I don't often ask for OpenBSD administrative advice, I usually provide it...whether or not it is correct advice.

One of my servers uses RAIDframe in a root-on-RAID configuration. I've had bad sectors on one of the drives multiple times, and with RAIDframe have had no unscheduled downtime. I've taken drives out of service, "repaired" bad sectors by having the drive replace them from spare, and placed them back into service, without rebooting. No sector failures in the last 18 months, though.

I use Softraid on my netbook, with the CRYPTO discipline, to encrypt /home at rest. I use it with a DUID so that it mounts regardless of sd # assignment. I like Softraid, it is easier to provision and manage than RAIDframe. But it is not quite yet "production RAID" ready, as root-on-RAID is not yet possible. Altroot provides a method to recover from a failed root drive, but the root drive remains a single point of failure.

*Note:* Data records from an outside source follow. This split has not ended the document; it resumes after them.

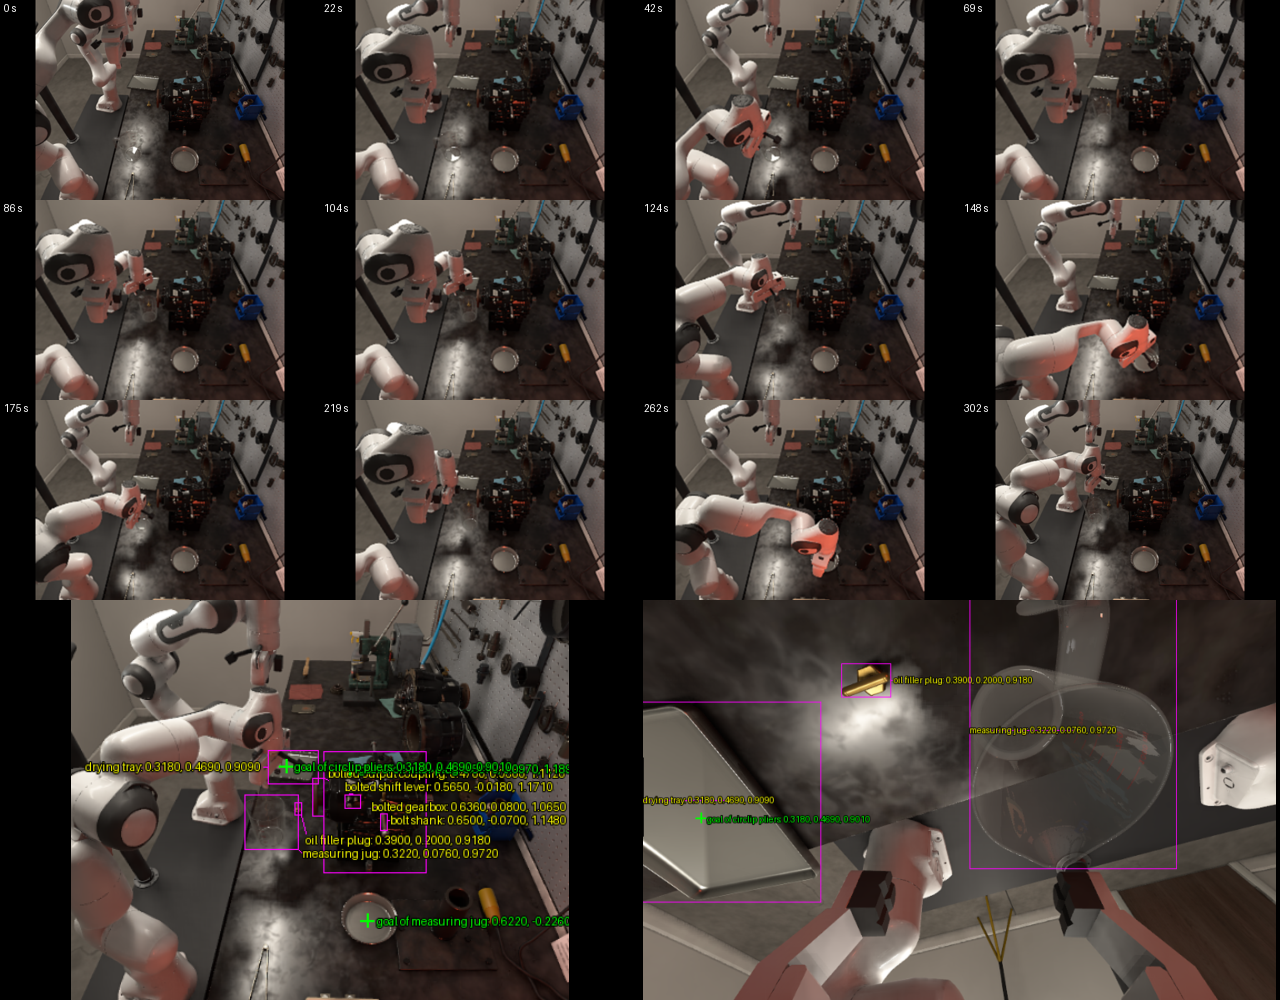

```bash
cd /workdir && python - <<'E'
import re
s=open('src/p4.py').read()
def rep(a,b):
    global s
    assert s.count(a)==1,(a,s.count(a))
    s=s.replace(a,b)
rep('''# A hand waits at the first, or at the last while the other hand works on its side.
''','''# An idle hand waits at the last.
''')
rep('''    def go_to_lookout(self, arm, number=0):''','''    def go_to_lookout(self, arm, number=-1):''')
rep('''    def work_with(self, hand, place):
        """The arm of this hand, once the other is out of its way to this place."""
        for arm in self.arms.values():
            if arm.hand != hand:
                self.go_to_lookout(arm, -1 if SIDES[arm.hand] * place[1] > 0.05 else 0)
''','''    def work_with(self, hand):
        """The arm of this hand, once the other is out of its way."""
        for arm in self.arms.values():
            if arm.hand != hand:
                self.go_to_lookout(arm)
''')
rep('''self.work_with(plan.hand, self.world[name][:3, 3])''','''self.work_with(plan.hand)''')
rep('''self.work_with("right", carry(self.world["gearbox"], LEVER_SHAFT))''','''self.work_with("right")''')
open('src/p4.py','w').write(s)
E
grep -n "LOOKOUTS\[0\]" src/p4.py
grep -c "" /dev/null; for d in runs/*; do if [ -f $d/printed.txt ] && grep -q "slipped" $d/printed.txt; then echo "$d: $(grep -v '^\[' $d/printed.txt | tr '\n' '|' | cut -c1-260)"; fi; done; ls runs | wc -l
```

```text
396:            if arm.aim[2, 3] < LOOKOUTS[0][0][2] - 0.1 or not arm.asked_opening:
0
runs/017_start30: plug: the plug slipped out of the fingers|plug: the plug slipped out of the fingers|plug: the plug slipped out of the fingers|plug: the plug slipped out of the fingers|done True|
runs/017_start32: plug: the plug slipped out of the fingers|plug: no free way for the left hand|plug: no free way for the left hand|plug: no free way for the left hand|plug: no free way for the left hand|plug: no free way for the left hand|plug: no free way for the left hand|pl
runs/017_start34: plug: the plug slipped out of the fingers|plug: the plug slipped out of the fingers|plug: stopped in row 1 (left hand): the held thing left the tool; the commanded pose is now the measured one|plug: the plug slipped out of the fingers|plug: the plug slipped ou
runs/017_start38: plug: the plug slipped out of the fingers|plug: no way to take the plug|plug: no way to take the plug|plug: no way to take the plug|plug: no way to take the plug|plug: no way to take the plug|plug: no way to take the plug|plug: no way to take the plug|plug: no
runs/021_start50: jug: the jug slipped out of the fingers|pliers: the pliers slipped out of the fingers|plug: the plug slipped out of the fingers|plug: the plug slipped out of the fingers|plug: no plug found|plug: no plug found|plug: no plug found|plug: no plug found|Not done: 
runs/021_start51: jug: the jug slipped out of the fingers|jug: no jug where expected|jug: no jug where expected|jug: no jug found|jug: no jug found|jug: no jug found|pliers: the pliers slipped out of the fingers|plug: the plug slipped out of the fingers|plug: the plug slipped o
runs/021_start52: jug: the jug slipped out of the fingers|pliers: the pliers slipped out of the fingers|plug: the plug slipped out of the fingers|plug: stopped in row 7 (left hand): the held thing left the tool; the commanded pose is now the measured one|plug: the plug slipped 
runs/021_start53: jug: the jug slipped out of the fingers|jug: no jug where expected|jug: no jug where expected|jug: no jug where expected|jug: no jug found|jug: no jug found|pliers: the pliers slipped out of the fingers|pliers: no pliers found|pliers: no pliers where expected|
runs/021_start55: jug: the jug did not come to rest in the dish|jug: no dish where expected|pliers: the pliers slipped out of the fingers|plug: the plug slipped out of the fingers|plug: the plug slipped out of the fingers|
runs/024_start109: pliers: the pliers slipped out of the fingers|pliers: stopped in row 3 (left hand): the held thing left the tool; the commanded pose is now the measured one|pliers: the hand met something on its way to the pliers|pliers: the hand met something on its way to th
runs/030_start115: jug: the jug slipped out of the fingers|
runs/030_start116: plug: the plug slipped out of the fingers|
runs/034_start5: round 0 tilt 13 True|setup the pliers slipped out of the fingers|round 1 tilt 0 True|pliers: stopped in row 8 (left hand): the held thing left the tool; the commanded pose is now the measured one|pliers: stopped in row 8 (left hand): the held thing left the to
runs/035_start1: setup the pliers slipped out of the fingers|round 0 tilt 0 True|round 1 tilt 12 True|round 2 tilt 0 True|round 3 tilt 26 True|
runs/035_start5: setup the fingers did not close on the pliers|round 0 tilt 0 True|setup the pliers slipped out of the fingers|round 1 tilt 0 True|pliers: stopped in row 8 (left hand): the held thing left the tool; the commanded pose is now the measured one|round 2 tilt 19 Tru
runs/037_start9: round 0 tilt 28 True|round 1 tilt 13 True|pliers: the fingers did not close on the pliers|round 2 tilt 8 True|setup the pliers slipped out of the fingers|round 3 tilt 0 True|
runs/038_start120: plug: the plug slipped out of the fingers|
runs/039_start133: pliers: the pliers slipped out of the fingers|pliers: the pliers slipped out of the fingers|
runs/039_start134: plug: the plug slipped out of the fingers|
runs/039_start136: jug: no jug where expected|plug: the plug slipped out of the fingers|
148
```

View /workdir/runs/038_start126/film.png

That said, root-on-RAID is coming to -current. Soon. I am thinking about becoming an early adopter. As such, I want to know if I'll be in the minority, or among the majority.

An informal poll is attached to this thread, with questions for the community regarding your administration of software RAID implementations. If you administrate any OpenBSD system, even if its just a single workstation for personal use, please respond to the poll, whether or not you use any RAID implementations at all.

I'm also seeking advice from anyone who has gone down the path of softraid for RAID management (as opposed to CRYPTO) already, before root-on-RAID is available.

Thanks!

Edit: You may select multiple choices, if you manage multiple RAID environments.
Edit: please consider storage that is an externally managed RAID subsystem equivalent to BIOS-managed, when responding to the poll.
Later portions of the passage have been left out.